It works! I have to define attributes for the ObjEntity too. That's a nice feature, I don't longer need any XML file to configure Cayenne.

Thanks a lot
André

Andrus Adamchik <[email protected]> wrote:

Actually this is good result - you are getting there. I think you also need to add attributes for the columns in your table to DbEntity and ObjEntity.

Andrus

On Jan 21, 2011, at 5:09 PM, André Rothe wrote:

Hm, it doesn't work. I can perform a SQL query, it returns the correct number of records, but the properties are NULL.

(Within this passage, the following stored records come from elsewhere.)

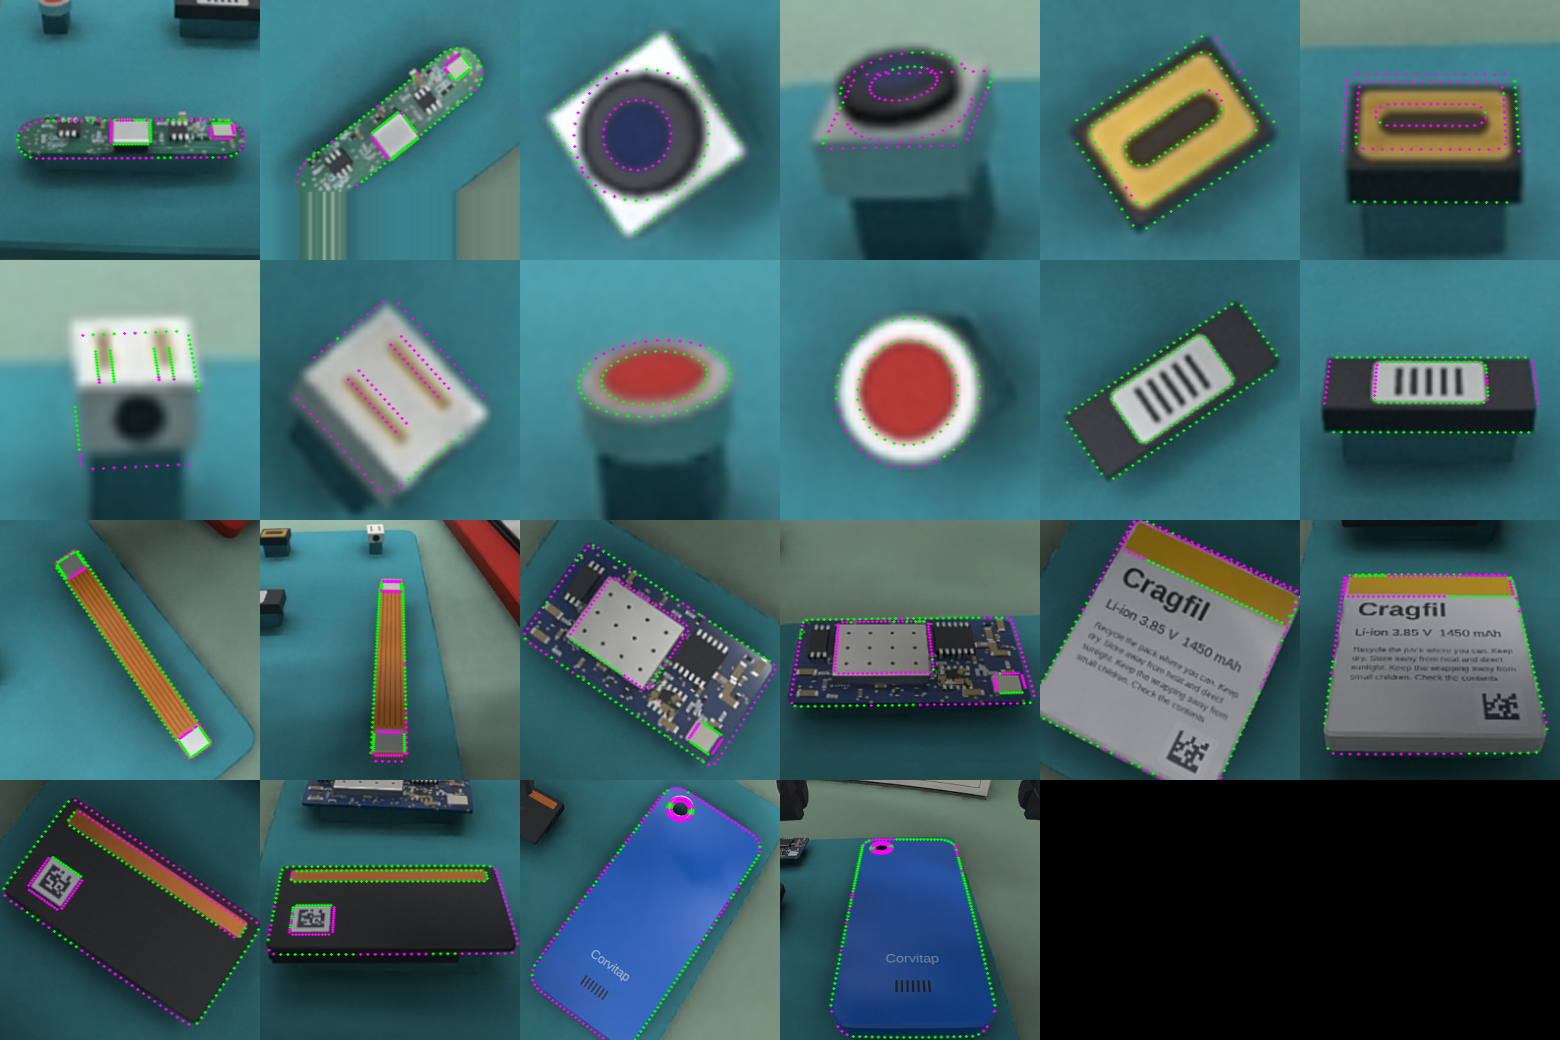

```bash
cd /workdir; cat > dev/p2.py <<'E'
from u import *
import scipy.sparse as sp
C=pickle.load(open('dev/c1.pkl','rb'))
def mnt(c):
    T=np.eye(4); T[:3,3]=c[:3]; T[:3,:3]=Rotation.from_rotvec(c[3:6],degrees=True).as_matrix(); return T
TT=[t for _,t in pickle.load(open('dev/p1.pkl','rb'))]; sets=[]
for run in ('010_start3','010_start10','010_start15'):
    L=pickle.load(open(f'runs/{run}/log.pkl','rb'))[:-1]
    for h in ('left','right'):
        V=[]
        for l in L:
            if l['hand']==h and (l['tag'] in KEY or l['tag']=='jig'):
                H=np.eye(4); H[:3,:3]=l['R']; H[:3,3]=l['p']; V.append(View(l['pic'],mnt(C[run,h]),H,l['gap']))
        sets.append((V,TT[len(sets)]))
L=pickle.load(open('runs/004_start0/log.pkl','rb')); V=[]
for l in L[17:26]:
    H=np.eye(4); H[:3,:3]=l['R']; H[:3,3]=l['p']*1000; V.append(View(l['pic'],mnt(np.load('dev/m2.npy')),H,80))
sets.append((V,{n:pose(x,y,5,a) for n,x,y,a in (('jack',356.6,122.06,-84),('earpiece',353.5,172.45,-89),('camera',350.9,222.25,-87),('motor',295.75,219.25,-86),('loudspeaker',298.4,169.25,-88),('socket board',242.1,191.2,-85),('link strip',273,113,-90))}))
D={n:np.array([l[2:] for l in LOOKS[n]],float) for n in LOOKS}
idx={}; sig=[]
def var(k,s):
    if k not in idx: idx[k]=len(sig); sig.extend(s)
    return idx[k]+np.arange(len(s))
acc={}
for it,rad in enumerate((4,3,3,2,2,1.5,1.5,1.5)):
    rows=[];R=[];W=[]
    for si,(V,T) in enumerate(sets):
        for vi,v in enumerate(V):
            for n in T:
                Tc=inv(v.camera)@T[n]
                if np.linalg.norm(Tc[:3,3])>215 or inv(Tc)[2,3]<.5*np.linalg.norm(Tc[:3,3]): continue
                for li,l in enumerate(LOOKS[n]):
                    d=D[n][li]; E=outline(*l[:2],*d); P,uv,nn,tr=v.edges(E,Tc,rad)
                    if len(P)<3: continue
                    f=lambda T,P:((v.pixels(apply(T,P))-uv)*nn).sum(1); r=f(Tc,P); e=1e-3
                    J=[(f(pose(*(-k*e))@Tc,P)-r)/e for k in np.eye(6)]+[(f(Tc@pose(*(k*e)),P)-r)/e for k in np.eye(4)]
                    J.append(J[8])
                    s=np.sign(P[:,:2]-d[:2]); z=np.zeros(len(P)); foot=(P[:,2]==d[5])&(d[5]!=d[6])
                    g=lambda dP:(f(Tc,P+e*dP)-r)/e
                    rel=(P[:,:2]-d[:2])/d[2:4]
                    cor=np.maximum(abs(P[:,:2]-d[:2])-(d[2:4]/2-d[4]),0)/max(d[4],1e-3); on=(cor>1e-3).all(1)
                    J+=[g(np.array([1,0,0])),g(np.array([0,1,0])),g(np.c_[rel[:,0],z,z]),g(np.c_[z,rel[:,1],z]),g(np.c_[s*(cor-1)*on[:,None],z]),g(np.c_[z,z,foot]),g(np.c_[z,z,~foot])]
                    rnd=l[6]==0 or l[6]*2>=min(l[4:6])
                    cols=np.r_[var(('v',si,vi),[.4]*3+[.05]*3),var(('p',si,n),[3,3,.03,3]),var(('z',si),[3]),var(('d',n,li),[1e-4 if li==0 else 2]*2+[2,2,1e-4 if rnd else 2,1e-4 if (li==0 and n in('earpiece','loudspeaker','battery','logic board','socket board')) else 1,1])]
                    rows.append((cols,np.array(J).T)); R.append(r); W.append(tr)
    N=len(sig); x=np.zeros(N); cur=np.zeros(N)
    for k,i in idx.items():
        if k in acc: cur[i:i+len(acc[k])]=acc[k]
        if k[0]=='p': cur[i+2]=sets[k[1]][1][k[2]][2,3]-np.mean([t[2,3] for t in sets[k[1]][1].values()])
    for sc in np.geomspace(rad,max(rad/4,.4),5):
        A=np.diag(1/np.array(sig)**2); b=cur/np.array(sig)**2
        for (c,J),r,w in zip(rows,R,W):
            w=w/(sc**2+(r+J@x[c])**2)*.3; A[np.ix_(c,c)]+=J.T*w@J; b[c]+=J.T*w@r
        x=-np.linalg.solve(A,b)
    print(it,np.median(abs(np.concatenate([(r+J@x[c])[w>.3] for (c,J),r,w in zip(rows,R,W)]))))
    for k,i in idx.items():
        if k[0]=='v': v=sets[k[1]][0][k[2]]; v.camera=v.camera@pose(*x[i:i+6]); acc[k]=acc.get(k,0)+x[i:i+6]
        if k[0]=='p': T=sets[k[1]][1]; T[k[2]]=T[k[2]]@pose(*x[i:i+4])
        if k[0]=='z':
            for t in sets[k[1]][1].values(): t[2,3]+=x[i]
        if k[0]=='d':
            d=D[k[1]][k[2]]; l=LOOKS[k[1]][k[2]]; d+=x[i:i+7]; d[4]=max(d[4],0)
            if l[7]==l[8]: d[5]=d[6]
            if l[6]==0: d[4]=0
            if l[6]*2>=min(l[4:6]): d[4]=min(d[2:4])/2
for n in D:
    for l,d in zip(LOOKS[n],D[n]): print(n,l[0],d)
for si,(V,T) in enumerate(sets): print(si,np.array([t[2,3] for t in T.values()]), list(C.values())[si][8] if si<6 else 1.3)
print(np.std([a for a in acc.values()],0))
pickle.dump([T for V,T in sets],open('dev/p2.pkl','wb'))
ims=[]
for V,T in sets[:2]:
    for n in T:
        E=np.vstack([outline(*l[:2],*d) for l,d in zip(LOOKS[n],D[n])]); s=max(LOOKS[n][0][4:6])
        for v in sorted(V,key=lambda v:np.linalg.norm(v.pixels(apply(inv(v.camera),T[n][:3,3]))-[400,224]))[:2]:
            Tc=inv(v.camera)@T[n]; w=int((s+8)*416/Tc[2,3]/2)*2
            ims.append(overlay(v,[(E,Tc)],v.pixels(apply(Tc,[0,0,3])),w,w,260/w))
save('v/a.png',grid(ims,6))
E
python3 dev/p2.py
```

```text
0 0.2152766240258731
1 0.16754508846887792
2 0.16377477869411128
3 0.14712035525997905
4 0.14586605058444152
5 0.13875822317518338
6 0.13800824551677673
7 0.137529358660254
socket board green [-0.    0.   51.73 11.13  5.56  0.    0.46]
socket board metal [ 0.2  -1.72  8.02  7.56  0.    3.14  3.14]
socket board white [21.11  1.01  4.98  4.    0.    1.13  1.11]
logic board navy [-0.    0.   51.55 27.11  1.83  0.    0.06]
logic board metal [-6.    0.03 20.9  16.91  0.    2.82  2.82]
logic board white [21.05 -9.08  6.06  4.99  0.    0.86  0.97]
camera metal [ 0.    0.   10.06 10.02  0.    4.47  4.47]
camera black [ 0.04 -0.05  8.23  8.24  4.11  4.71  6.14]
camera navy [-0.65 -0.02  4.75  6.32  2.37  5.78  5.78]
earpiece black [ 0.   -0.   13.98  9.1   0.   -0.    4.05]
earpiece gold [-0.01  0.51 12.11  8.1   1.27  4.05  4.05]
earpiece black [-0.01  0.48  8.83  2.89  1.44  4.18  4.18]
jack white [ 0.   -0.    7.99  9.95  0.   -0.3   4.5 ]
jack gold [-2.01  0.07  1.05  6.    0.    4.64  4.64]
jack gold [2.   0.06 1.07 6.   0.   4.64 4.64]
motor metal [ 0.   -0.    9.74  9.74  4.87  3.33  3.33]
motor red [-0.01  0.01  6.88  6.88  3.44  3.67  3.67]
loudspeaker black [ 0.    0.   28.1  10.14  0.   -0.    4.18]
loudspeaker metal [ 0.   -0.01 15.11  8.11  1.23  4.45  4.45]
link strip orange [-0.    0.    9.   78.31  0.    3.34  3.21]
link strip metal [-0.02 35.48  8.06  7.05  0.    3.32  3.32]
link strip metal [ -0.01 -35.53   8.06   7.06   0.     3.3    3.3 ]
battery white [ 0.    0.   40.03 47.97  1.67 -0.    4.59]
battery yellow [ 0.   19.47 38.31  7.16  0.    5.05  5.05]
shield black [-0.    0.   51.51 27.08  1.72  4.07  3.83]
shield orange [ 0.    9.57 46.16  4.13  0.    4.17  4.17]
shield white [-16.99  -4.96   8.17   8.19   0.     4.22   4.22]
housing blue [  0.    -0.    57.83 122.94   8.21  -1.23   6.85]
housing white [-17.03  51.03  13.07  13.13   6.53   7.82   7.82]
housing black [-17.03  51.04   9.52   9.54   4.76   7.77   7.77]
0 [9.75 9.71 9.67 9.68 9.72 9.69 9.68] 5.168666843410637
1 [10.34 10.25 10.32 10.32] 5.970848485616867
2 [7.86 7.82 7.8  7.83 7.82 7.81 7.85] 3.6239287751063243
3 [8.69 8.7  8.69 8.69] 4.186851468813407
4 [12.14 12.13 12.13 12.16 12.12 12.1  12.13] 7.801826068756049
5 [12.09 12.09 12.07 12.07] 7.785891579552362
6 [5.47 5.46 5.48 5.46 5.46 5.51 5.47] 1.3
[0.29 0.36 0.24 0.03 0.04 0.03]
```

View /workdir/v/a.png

SelectQuery q = new SelectQuery("Projects");
List projectsTest = this.context.get("test").performQuery(q);

for (Object o : projectsTest) {
   DataObject dObj = (DataObject) o;
   System.out.println(dObj.readProperty("columnname"));
}

I have defined a DataContext "test" as:

DataMap map = new DataMap(mapName + " map");

DbEntity entity = new DbEntity("tablename");
map.addDbEntity(entity);

DbAttribute attr = new CharacterDbAttribute("columnname", 20, true);
entity.addAttribute(attr);

// more attributes here
// ...

ObjEntity objEntity = new ObjEntity("Projects");
objEntity.setDbEntity(entity);
objEntity.setClassName(CayenneDataObject.class.getName());   // default
map.addObjEntity(objEntity);

DataNode node = new DataNode(mapName + " node");
node.addDataMap(map);
node.setDataSource(store.getDataSource());
node.setAdapter(new AutoAdapter(store.getDataSource()));

DataDomain domain = new DataDomain(mapName + " domain");
domain.addNode(node);
domain.addMap(map);

this.context.put(mapName, domain.createDataContext());

The class CharacterDbAttribute sets the type to VARCHAR, mandatory and length properties. The field "store" holds the data sources (instances of PoolManager). mapName = "test".

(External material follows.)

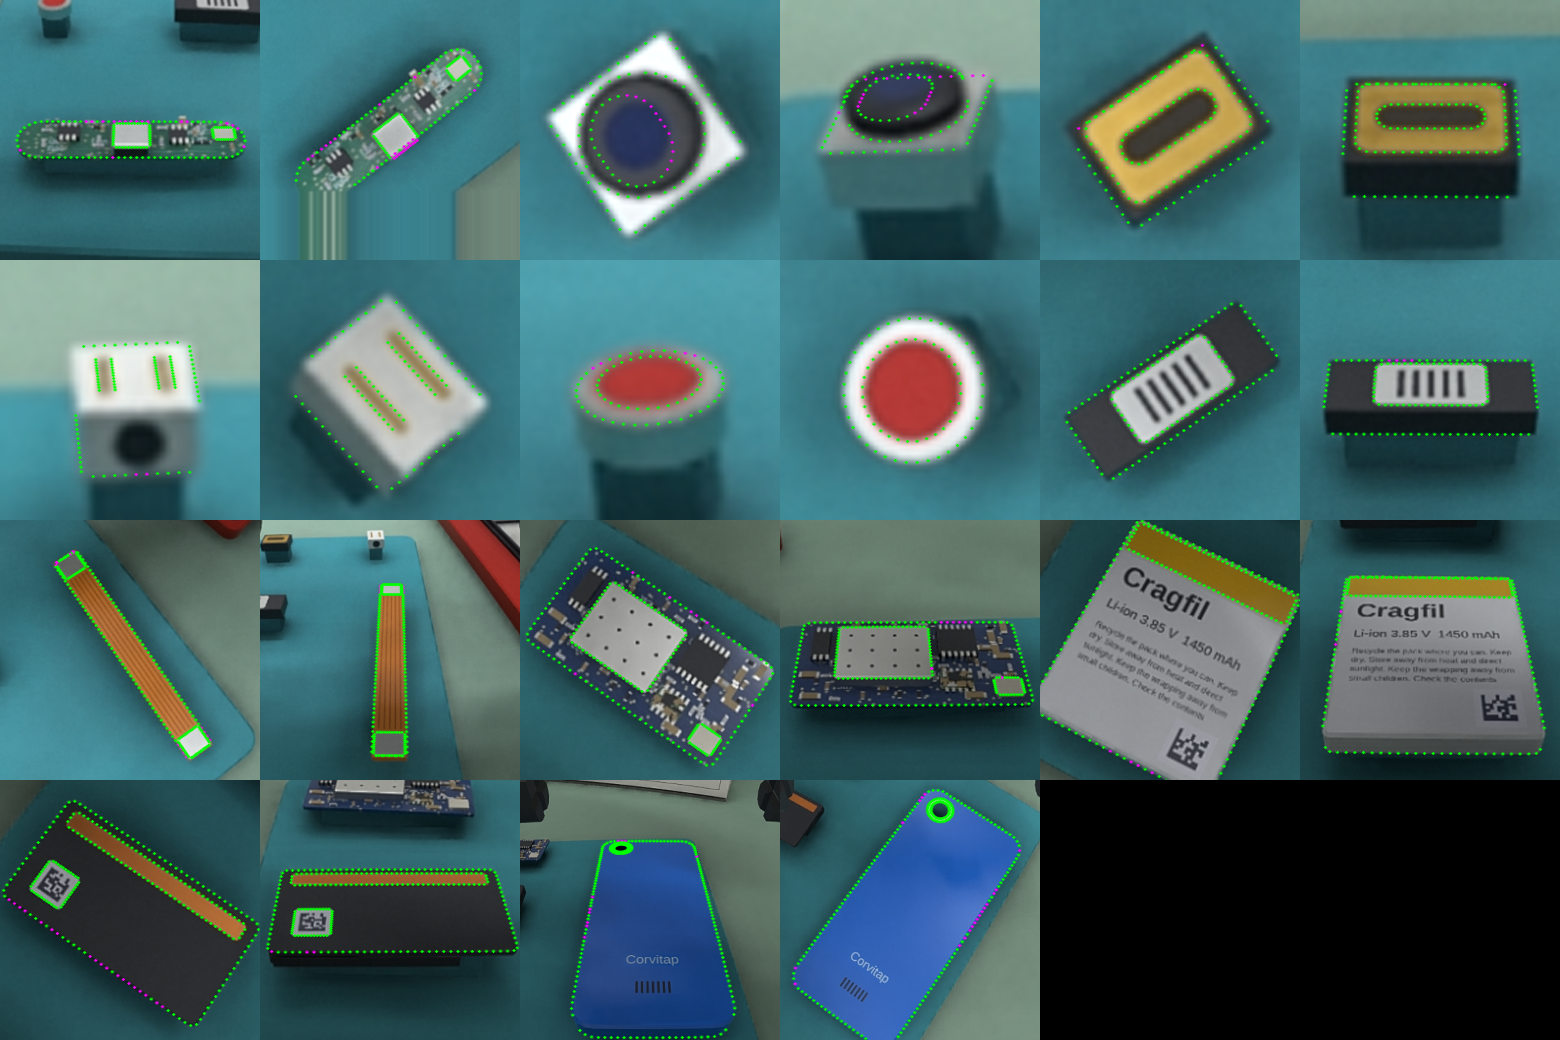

I think, I don't need a full-defined ObjectEntity, because it is dynamic. I set only the class name (default) and the DbEntity instance. So where I have forgotten a call?

Thanks a lot
André

Andrus Adamchik <[email protected]> wrote:


On Jan 21, 2011, at 2:53 PM, André Rothe wrote:

Should I set the name explicitly to "org.apache.cayenne.CayenneDataObject" (or subclasses)?

Setting org.apache.cayenne.CayenneDataObject is optional (this is the default). If you want to use your own subclass, definitely call objEntity.setClassName(MyClass.class.getName()).